Shauna Aminath, former Maldivian government advisor
The 1.5°C target's unlikely catalyst
Scientists later validated the Maldives' urgency. A 2013-2015 review, prompted by the underwater stunt's momentum, revealed that 2°C warming-then the global target-would submerge 10 million more people and raise seas 10 cm (4 in) higher by 2100 than 1.5°C. "2°C isn't safe," says Joeri Rogelj, a climate scientist at Imperial College London who contributed to the report. "It's a defense line we must stay far behind."

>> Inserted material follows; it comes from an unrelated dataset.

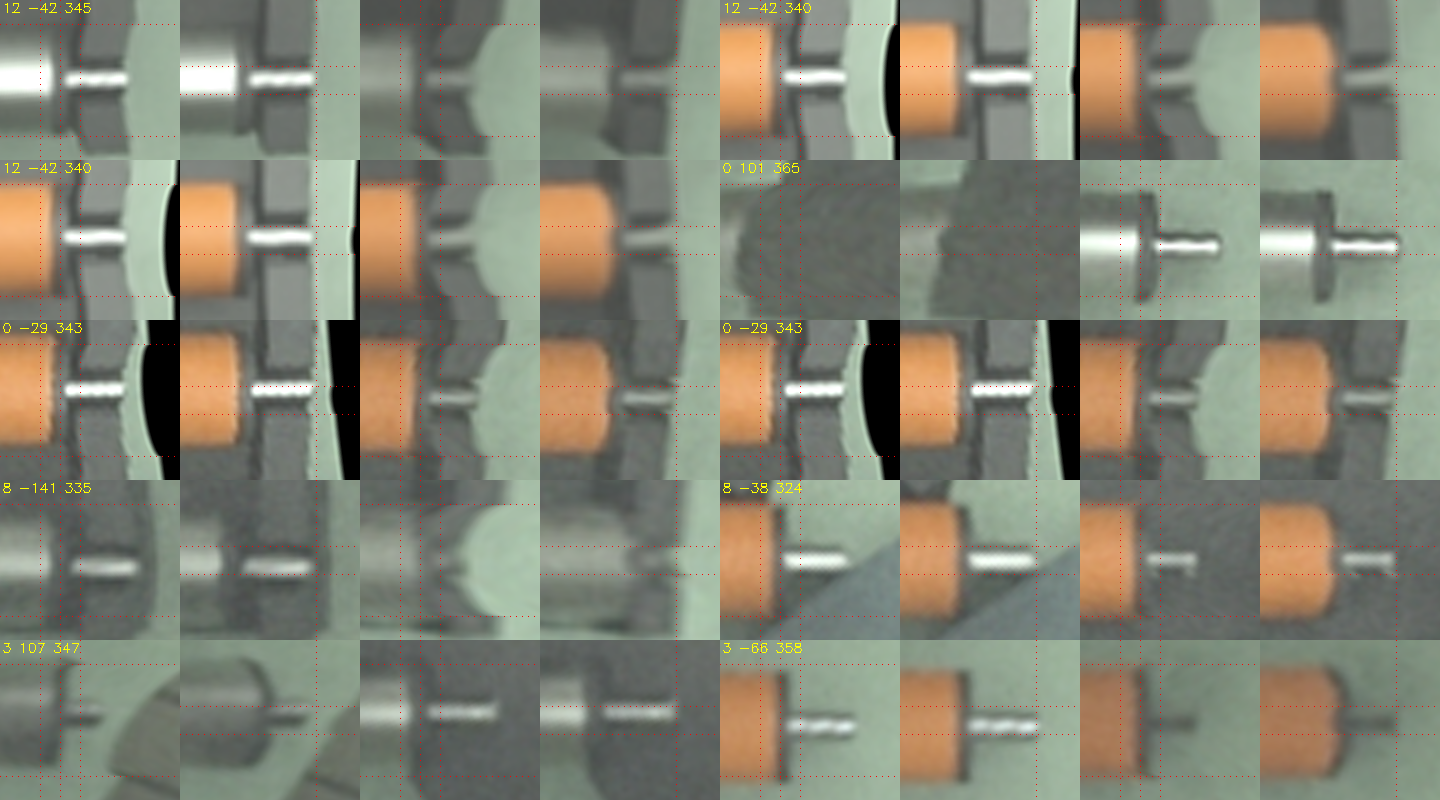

The findings reshaped global ambition. At the 2015 Paris Agreement (COP21), the 1.5°C target was enshrined-an achievement partly credited to the Maldives' viral protest. Yet today, with 2024 marking the first full year above 1.5°C (albeit not yet a long-term breach), current policies project a catastrophic 2.8°C warming by 2100. "We're failing to meet 1.5°C," Rogelj admits, "but the target isn't dead. Now we must cut emissions and remove CO₂ from the air."
Controversy and the cost of tourism
The stunt's legacy isn't unblemished. Critics note the Maldives' reliance on aviation-its new airport terminal, built post-2009, aimed to double annual tourists to 7 million, despite flights contributing ~4% of global warming. "The image framed the Maldives as a victim," Mayer says, "but it didn't show the full picture." Aminath, now reflecting on the past decade, points to a more personal symbol of the crisis: "I've seen ministers show photos of their grandchildren. That's the image we need now-what happens to our children when they're our age?"
The underwater cabinet meeting inspired imitators, from Nepal's Everest summit cabinet to Tuvalu's knee-deep ocean speeches. Yet as the Maldives' shores erode, the question lingers: Can a single photo outlast the rising tides it warned against?